古関裕而?誰それ?という人がいまではほとんどではないかと思う。しかし、古関裕而の作った曲を本当に知らない人はまれだろう。例えば東京ドームの最寄り駅である水道橋駅のホームに行ってみるとよい。発車メロディは「巨人軍の歌(闘魂込めて)」。これが古関裕而の作曲である。ほかにも「六甲おろし」として知られる「阪神タイガースの歌」や高校野球のテーマソング「栄冠は君に輝く」も彼の作品だ。

さらに古関は映画「ゴジラ対モスラ」でザ・ピーナッツが歌った「モスラの歌」や大根踊りで知られる「東京農業大学応援歌」の作曲もしている。交響曲や校歌、社歌まで実にさまざまな曲を数多く作曲した人物なのだ。そのなかでも個人的に思い入れが深いのは祖父が愛聴していた藤山一郎が歌う「夢淡き東京」「長崎の鐘」などである。

古関メロディをたくさん聴かせてくれた祖父に抱かれる生まれて間もないわたし

戦前の音楽家といえば、藤山一郎がそうであったように、東京音楽学校(後の東京藝術大学音楽学部)を卒業した者が多かった。しかし、古関は違っていた。

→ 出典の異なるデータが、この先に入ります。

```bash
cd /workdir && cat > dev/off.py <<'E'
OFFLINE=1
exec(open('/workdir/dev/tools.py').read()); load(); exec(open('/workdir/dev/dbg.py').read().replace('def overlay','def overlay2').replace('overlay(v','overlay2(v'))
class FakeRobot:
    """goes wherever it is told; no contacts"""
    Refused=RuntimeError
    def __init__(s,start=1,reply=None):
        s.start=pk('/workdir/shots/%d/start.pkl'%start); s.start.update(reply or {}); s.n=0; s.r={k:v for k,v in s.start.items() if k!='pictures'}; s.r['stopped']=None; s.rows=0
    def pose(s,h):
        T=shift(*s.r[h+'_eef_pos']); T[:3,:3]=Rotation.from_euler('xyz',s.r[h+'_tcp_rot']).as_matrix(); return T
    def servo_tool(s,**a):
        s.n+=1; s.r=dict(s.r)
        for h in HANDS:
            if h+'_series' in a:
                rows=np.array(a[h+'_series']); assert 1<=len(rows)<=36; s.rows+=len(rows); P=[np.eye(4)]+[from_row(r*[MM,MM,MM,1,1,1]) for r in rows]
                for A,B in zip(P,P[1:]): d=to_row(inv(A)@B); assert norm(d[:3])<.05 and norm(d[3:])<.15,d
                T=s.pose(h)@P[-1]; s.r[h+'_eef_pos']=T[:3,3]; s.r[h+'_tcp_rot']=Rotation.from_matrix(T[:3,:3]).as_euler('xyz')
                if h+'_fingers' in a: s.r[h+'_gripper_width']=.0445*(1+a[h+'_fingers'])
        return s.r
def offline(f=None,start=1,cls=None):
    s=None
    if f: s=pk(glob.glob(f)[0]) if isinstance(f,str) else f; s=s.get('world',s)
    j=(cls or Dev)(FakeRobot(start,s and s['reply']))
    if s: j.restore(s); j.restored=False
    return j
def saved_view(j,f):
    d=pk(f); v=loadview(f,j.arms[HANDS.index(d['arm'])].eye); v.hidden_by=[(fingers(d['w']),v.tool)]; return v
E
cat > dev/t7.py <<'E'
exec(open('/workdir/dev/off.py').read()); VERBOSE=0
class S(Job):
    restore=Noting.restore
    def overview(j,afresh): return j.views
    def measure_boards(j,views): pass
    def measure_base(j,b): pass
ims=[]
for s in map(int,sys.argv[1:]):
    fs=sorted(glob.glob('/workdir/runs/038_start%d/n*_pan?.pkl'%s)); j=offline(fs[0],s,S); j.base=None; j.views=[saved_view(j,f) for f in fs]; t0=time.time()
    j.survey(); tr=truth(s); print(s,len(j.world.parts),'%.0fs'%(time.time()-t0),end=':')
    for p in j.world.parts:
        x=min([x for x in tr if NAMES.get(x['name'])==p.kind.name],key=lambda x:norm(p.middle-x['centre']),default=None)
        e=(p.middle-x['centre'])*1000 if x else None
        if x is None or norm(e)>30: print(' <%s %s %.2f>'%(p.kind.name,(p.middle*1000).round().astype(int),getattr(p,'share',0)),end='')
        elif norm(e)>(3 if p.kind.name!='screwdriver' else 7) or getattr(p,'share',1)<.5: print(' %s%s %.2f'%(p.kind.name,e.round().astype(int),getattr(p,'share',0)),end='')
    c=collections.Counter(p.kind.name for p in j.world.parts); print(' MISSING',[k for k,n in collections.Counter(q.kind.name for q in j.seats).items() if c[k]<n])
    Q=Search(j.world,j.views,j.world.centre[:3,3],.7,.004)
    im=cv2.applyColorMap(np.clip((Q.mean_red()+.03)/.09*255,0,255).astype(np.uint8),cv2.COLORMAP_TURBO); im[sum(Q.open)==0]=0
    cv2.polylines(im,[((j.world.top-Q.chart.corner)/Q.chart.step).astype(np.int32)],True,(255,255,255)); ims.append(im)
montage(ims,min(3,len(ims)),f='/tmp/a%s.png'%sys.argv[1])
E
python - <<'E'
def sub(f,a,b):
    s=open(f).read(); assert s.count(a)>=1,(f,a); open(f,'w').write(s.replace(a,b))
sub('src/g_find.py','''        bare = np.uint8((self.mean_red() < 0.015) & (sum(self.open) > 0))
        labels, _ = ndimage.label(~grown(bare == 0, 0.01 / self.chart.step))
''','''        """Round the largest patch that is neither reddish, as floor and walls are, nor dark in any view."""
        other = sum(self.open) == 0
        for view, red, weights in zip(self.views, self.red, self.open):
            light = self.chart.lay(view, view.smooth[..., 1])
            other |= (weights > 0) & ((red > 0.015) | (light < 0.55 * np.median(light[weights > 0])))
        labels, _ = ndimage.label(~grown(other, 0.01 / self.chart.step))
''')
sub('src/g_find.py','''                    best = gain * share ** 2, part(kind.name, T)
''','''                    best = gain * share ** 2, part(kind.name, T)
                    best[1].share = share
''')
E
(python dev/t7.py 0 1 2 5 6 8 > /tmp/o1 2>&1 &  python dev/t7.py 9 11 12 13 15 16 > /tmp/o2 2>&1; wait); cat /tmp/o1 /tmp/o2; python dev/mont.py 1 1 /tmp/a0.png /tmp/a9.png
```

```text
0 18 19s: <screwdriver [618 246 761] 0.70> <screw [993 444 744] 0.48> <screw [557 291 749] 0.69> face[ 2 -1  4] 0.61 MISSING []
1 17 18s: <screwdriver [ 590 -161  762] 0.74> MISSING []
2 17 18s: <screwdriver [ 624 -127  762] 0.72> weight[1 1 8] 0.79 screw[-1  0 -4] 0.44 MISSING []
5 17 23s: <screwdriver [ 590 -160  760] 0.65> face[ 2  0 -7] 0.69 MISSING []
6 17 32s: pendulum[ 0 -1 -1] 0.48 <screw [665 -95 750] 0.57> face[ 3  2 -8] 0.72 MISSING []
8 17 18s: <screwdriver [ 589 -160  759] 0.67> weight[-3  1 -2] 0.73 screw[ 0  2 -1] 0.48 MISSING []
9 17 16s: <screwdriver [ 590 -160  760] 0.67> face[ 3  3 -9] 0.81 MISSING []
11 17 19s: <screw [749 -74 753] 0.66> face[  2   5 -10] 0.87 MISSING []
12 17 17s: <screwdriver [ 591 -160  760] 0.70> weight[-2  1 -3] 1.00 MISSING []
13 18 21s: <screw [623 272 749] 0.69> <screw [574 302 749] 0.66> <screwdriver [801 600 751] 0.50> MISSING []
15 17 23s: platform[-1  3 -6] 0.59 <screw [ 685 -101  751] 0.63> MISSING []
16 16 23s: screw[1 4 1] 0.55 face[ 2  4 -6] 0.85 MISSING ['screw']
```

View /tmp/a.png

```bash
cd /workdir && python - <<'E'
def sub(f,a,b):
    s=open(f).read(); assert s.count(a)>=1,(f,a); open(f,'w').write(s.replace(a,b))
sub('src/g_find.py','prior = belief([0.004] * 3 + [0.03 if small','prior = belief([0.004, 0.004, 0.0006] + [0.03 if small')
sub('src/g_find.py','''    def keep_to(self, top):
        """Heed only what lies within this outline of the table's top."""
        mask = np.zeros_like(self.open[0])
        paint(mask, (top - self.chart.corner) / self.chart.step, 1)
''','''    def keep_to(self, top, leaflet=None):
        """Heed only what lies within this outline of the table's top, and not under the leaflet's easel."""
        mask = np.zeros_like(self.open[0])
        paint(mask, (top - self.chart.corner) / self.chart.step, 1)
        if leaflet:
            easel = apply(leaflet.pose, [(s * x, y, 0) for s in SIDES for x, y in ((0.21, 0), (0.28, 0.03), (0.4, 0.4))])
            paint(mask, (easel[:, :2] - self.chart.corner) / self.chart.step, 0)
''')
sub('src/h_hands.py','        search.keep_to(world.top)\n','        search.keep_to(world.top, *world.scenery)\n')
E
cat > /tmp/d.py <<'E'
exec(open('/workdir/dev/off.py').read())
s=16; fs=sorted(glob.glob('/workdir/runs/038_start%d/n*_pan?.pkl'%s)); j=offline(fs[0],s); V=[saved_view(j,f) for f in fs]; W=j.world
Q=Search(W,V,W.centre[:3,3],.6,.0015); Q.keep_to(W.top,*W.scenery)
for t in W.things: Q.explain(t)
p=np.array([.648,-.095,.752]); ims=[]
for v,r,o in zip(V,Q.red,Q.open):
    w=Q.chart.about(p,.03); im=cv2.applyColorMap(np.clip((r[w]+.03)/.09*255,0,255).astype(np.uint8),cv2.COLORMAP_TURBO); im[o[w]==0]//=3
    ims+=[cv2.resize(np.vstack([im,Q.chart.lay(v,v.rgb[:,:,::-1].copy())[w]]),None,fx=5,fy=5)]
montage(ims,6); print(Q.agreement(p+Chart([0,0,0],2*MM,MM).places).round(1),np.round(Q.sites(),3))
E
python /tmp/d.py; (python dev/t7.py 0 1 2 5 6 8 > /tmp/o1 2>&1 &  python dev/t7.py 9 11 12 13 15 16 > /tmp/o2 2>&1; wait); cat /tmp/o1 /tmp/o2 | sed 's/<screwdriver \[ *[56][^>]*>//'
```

古関(本名は古關勇治、読みは同じ)は福島県福島市で呉服店の子供として1909(明治42)年に生まれた。父親が音楽好きで当時はめずらしかった蓄音器を購入。音楽が流れる環境で育ち、ほぼ独学で音楽を学んだという。また、小学校の担任が音楽好きで、音楽の指導に力を入れていたことも幸運であった。10歳になると楽譜を読めるようになり、作曲に夢中になっていった。小学校を出ると家業を継ぐため旧制福島商業学校(現在の福島商業高等学校)に入学したが、常にハーモニカを携帯し、学業より作曲に夢中だったという。作曲法の本を買っては勉強に明け暮れた。

そんな古関の曲が初めて大勢の前で演奏されたのは校内で行われた弁論大会のことである。古関が書き溜めていた曲を合奏用に編曲して、大勢で演奏することになったのだ。幼少期からの努力が報われた、そんな瞬間であったに違いない。

卒業を控えた時期、古関は福島ハーモニカ・ソサエティーに入団した。このバンドは日本でも有数のハーモニカバンドであった。ここで古関は作曲・編曲・指揮をまかされた。地元で開かれていたレコードコンサート(生演奏ではなく、集まってレコード鑑賞をする会)で近代音楽家の数々に出会って衝撃を受けたのもこのころである。とりわけリムスキー=コルサコフの「シェエラザード」、ストラヴィンスキーの「火の鳥」に感銘を受けたという。ほかにもドビュッシー、ムソルグスキーに古関は惹かれ、足しげくレコードコンサートに通った。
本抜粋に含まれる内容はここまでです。